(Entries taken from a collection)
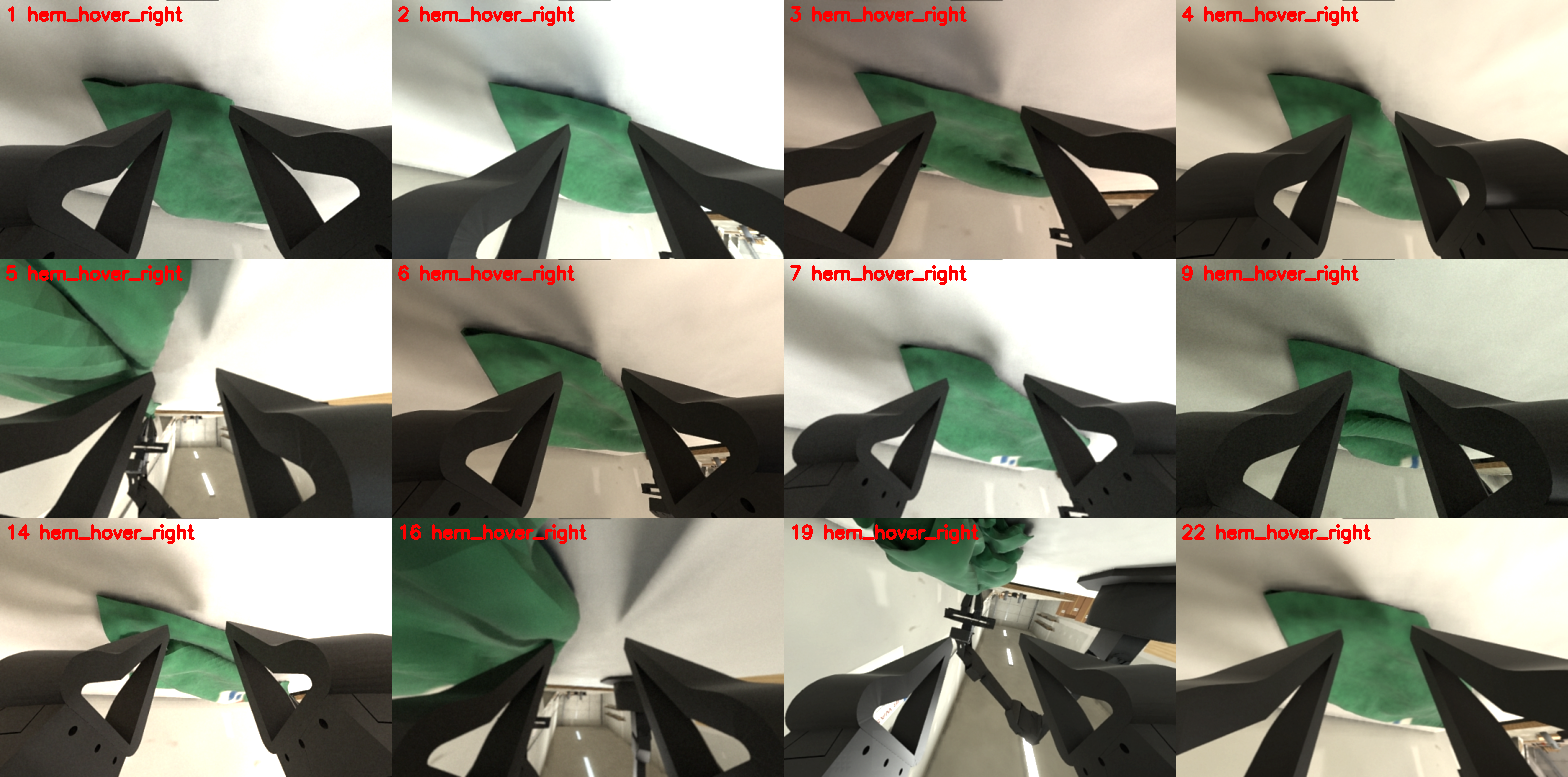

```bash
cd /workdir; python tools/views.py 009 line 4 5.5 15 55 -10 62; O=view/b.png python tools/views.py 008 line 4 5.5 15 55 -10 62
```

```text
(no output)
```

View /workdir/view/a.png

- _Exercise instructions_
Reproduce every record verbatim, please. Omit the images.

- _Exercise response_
```bash
cd /workdir; python tools/views.py 009 line 4 5.5 15 55 -10 62; O=view/b.png python tools/views.py 008 line 4 5.5 15 55 -10 62
```

```text
(no output)
```

View /workdir/view/a.png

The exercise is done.